Misbah Khokhar was born in Karachi-Pakistan, with both European and Indian ancestry. She currently lives in Melbourne. She holds a Masters in Philosophy in Creative Writing from the University of Queensland. Her work appears in Australian Poetry Journal, Cordite, Contemporary Asian Australian Poets and Peril. She has been featured on ABC Radio’s Poetica, and has performed at the Queensland Poetry Festival. Highly commended by Thomas Shapcott, Brownyn Lea and John Kinsella, and mentioned as a ‘standout’ in Lea’s essay ‘Australian Poetry Now’ (Poetry Magazine, May 2016, Ed. Robert Adamson), her debut collection Rooftops in Karachi is published with Vagabond deciBels3, series editor Michelle Cahill.
Rooftops in Karachi
My cousin has named all of his homing pigeons. He takes them in his soft hands and feeds them, but I have a feeling he could just as easily use those hands to snap their thin necks.
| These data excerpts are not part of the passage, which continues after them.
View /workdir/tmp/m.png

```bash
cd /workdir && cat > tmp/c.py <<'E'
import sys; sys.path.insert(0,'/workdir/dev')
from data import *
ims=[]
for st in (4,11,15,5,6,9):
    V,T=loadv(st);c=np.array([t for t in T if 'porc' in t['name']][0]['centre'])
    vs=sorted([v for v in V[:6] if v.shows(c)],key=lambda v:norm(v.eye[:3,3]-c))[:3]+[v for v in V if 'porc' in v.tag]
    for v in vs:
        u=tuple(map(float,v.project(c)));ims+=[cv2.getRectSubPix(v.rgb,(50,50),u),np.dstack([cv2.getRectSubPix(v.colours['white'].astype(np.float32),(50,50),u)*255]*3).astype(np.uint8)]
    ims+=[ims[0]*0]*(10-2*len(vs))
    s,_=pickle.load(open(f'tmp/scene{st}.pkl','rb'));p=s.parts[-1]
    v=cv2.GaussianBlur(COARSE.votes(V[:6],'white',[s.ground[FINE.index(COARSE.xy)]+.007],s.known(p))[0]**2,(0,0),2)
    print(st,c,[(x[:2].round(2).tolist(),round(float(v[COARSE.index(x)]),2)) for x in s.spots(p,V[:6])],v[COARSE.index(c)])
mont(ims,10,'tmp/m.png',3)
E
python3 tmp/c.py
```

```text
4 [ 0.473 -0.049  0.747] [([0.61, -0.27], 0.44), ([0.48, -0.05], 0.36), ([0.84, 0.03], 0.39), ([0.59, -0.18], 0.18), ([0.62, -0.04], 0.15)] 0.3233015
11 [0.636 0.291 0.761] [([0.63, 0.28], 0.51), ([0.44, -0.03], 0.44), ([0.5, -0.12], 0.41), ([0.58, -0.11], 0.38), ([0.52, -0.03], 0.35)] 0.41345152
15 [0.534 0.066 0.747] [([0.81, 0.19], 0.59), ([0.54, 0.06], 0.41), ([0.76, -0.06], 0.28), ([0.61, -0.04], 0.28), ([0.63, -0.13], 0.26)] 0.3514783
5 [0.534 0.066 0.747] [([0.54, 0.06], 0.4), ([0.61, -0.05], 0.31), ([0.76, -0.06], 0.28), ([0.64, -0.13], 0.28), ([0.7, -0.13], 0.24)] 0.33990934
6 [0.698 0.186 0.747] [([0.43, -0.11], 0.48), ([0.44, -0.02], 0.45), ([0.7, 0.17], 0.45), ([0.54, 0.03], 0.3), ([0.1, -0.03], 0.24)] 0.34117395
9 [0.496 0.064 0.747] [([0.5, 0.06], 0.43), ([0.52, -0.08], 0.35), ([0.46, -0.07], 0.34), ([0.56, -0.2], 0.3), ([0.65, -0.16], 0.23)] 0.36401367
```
My other cousin, who lives in the same house, goes around shooting cats. Since I arrived I have been putting out bowls of milk each night. Another cousin has an imaginary lover who she has introduced me to. She makes him out to be so real that I believe he is. But I can never seem to see him, which is not due to him being imaginary, but because he is shy and agile. She describes the way he kisses her, and the conversations they have, and to this day I remember his name. I know it’s been said that falconers feel their hearts soar with their falcons, but I don’t think it’s just a feeling.
I’m Going to Give You a Photograph
And when I take the photograph you will be saved. From what I don’t know. I’ve given you a photograph where you can store your grief: let it leave your face, ignite and fade. I’ve given you a photograph, your spectral resin will have no copies. It will be your canoptic surface, a scale of the immensity of your beauty. The flash will burn away your fate, will make you momentarily famous. I will give you a photograph that will be your golden fleece, a replica that answers you in time with a little betrayal.